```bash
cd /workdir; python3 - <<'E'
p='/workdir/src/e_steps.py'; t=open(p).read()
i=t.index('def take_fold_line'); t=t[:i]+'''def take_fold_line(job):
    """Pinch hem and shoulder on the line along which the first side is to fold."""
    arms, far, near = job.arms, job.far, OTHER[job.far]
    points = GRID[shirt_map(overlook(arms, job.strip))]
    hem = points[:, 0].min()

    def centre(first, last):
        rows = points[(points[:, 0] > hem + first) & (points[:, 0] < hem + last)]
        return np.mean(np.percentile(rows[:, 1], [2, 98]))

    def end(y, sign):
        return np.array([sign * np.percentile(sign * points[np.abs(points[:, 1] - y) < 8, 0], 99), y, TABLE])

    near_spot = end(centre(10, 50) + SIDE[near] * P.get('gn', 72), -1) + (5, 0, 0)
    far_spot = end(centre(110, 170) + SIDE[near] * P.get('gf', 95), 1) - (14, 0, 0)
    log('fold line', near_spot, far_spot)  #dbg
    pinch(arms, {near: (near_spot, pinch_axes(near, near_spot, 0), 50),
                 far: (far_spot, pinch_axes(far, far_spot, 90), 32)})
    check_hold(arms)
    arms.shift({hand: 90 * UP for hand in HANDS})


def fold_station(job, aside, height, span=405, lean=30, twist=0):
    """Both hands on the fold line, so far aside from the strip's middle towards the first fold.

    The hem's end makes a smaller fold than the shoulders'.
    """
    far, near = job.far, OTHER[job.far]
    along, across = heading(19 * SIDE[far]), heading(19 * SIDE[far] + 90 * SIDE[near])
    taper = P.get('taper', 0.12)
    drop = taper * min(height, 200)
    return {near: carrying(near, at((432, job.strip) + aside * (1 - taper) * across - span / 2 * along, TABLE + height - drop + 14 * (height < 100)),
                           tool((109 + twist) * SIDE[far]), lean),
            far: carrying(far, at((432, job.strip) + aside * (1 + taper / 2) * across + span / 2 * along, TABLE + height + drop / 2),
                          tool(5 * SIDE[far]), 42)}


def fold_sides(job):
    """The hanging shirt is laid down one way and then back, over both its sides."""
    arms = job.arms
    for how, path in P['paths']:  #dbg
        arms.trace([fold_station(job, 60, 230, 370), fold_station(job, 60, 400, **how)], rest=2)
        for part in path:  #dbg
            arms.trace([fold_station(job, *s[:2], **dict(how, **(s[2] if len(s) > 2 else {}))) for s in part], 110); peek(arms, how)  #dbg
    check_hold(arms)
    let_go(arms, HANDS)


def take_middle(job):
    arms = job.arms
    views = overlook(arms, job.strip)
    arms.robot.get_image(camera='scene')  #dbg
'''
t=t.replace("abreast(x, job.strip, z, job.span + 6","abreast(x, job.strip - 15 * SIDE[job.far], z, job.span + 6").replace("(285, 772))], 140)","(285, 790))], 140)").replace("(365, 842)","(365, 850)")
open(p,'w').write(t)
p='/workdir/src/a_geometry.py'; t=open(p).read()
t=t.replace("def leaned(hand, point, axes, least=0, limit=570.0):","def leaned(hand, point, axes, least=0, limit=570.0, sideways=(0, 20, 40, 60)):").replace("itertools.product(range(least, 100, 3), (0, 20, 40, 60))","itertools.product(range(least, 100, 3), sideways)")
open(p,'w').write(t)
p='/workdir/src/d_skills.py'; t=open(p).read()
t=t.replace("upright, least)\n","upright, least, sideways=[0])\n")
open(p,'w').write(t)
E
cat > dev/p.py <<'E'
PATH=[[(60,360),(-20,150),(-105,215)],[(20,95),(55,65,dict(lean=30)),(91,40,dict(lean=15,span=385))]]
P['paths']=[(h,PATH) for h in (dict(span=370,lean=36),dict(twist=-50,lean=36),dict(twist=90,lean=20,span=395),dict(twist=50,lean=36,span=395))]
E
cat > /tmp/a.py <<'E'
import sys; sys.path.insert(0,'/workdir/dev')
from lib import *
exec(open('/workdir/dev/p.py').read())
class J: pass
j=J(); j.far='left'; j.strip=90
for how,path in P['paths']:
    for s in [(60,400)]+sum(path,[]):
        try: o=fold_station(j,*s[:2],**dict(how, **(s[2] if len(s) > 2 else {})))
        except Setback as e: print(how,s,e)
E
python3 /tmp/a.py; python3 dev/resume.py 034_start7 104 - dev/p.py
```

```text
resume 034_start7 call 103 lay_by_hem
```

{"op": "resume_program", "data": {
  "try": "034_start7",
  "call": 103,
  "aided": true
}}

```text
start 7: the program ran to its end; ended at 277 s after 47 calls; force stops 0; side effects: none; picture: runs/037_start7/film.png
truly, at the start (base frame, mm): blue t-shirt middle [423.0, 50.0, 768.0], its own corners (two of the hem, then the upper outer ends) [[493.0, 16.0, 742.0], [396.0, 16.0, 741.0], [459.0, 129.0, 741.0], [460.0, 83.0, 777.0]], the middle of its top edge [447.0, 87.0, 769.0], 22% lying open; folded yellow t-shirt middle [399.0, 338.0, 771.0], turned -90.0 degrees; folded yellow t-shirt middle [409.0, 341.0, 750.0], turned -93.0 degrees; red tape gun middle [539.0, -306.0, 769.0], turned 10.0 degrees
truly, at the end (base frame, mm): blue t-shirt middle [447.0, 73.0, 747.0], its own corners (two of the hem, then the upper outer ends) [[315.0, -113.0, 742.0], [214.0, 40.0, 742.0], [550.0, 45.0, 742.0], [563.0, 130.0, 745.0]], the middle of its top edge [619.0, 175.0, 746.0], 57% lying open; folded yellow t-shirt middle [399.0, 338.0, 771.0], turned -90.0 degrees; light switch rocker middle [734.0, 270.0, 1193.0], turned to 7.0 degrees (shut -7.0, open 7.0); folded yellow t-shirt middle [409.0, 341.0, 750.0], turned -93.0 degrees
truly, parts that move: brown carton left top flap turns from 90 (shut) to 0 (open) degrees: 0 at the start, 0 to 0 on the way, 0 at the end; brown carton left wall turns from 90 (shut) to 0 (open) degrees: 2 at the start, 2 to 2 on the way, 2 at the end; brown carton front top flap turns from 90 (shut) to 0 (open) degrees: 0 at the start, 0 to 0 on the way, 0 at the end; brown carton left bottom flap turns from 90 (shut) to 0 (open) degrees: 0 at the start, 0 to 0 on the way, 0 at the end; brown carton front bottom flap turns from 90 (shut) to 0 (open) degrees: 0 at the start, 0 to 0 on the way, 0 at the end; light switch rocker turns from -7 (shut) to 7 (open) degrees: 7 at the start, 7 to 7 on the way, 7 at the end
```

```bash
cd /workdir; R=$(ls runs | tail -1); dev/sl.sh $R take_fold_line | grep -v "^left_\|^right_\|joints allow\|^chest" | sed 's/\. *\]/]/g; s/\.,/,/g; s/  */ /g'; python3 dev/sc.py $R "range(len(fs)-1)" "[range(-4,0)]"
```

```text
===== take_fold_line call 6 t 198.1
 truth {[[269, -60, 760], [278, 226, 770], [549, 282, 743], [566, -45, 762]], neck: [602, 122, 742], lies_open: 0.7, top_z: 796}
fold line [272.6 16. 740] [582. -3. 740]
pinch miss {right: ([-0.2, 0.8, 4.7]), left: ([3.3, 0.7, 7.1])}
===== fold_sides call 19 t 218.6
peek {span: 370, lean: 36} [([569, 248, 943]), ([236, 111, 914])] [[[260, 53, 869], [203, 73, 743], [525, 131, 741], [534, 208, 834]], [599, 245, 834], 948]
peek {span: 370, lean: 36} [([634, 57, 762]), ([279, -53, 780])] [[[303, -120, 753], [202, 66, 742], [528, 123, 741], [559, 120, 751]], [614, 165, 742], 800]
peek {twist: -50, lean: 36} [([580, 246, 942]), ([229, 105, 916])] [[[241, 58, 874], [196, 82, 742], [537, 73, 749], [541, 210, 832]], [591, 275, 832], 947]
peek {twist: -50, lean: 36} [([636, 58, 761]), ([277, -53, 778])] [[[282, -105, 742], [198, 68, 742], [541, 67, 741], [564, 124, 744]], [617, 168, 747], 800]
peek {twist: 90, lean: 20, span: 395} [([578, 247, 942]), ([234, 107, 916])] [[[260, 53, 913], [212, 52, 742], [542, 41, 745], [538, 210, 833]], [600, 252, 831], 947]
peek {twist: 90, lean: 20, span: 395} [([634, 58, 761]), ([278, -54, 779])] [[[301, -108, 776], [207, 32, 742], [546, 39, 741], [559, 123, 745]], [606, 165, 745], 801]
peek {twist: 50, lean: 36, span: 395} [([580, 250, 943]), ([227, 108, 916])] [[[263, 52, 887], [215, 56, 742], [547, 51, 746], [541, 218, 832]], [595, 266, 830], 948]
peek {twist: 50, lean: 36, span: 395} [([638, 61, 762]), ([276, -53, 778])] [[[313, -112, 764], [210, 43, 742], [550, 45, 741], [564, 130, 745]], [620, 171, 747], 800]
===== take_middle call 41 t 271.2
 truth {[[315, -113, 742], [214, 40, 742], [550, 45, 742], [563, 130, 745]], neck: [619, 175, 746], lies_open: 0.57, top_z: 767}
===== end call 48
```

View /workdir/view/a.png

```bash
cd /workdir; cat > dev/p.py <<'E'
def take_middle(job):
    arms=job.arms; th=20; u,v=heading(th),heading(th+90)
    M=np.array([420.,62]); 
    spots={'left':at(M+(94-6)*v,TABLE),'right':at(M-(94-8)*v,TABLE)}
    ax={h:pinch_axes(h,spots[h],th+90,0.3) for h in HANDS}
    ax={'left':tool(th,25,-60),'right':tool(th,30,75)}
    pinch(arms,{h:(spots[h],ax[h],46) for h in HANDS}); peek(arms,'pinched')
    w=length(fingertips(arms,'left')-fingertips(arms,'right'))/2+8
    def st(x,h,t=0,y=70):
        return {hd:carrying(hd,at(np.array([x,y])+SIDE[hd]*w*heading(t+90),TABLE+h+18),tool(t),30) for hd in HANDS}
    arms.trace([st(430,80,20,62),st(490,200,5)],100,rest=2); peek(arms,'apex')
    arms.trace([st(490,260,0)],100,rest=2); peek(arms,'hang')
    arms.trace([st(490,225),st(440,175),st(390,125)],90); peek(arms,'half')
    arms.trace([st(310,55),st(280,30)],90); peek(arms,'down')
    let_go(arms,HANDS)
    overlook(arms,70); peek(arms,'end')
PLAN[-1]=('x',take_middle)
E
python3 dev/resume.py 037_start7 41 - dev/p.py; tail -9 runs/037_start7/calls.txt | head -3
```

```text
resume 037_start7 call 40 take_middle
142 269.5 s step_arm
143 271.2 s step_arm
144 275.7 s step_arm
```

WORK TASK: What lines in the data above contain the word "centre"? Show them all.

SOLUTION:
    def centre(first, last):
    near_spot = end(centre(10, 50) + SIDE[near] * P.get('gn', 72), -1) + (5, 0, 0)
    far_spot = end(centre(110, 170) + SIDE[near] * P.get('gf', 95), 1) - (14, 0, 0)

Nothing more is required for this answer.